Unit 731 Museum in Harbin, China renovated in 2015.
General Ishii Shiro, mastermind of the Japanese military germ warfare program.
Reconstruction of a Unit 731 laboratory for "living autopsies."
Circle of crosses where prisoners were tied for exposure to aerial bombs containing plague fleas.
Museum theme warning that war makes all people vulnerable to atrocities.
I am at the Unit 731 Museum in northeastern China. This was the research base for Japanese biowarfare atrocities that far exceeded anything that occurred on the European Front in World War II. So why did the officers in charge of this horrific facility not go before the International Military Tribunal in Tokyo in 1948, the eastern equivalent of the Nuremberg Trials in Europe?

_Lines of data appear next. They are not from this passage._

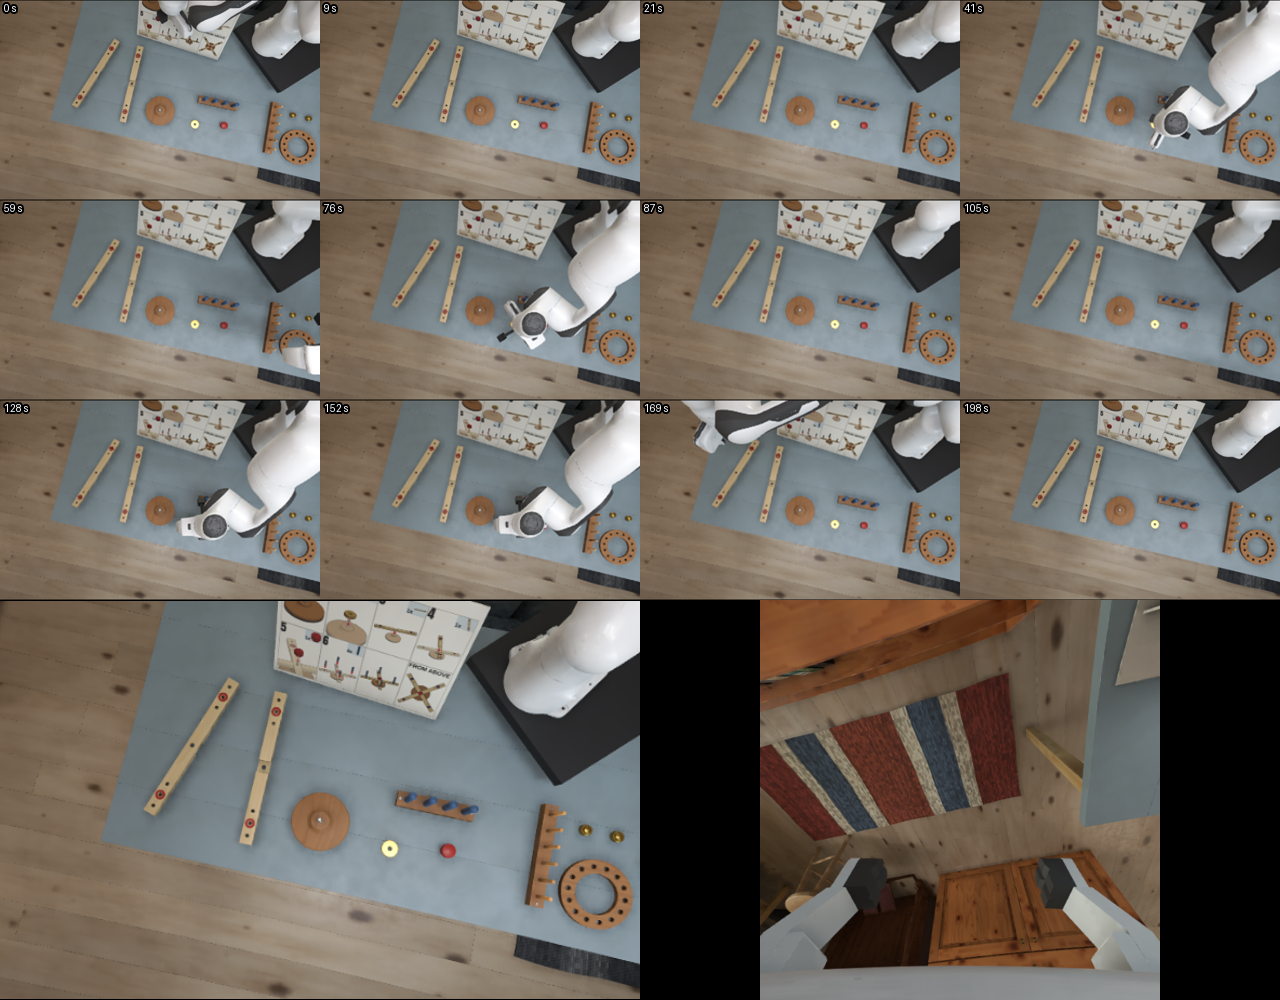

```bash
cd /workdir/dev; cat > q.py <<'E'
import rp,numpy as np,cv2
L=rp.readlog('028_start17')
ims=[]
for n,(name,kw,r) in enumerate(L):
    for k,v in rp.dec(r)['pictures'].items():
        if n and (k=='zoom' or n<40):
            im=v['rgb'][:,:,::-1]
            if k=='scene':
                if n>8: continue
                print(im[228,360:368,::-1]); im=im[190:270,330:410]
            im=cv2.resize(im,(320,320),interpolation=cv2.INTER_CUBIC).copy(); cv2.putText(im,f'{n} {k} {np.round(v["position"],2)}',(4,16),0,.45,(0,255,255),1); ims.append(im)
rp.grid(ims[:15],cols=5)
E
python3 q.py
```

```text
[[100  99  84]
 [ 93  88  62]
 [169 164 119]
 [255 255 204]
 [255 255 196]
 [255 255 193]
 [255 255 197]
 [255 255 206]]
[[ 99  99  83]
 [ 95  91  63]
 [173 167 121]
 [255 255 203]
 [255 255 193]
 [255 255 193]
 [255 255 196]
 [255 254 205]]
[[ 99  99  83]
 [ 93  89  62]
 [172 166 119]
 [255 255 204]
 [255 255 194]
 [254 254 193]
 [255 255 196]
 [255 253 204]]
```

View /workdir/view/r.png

Despite our history books stating that the surrender was "unconditional," there was one concession the Allies made at the highest level. We would hold harmless the Japanese Emperor and any members of his extended family. As a result, General MacArthur released some of the most vicious of Japanese generals, including General Asaka, an Imperial "prince," under whose name the "kill all prisoners" order was issued that triggered the Nanjing Massacre.
However, General Ishii Shiro and the staff at Unit 731 were not royalty. Ishii gathered his officers and swore all to absolute lifetime secrecy before he left China for Japan, taking with him vital Unit 731 experimental records and destroying the rest.
Those members of Unit 731 who returned to Japan were never tried as war criminals. The first two American military investigations (Sanders Report in November 1, 1945 and Thompson Report in May 31, 1946) disclosed the development of bacterial bombs and recommended an immunity-for-information deal. The United States was also pursuing biological warfare. Military staff at Fort Detrick were eager to access scientific data that we did not have. But two additional reports (Fell Report in June 20, 1947 and the Hill and Victor Report in December 12, 1947) interrogated Japanese researchers and fully described the human experiments conducted by Unit 731. The last report concluded that the immunity-for-information exchange was important because "Such information could not be obtained in our own laboratories because of scruples attached to human experimentation."
General Douglas MacArthur told Washington that "...additional data, possibly some statements from Ishii probably can be obtained by informing Japanese involved that information will be retained in intelligence channels and will not be employed as War Crimes' evidence." Ishii and his teams that returned to Japan never faced trial. Ishii Shiro would die in bed at the age of 67.
However, the Russian Army had captured 12 members of Unit 731 and put them on trial in December 25-31, 1949 in the industrial city of Khabarovsk. This revealed to the world for the first time the Unit 731 operations: bubonic plague fleas dropped on civilians and inhumane human experimentation. The West dismissed the event as a Communist show trial. However, the Russians also negotiated clemency for information—the 12 Japanese war criminals were eventually released and repatriated to Japan by 1956.
Many of the Japanese doctors who participated in the gruesome live autopsies at Unit 731 went on to rise to high positions in Japan: Governor of Tokyo, the head of Japan's biggest pharmaceutical company, the president of the Japan Medical Association, and the head of the Japan Olympic Committee.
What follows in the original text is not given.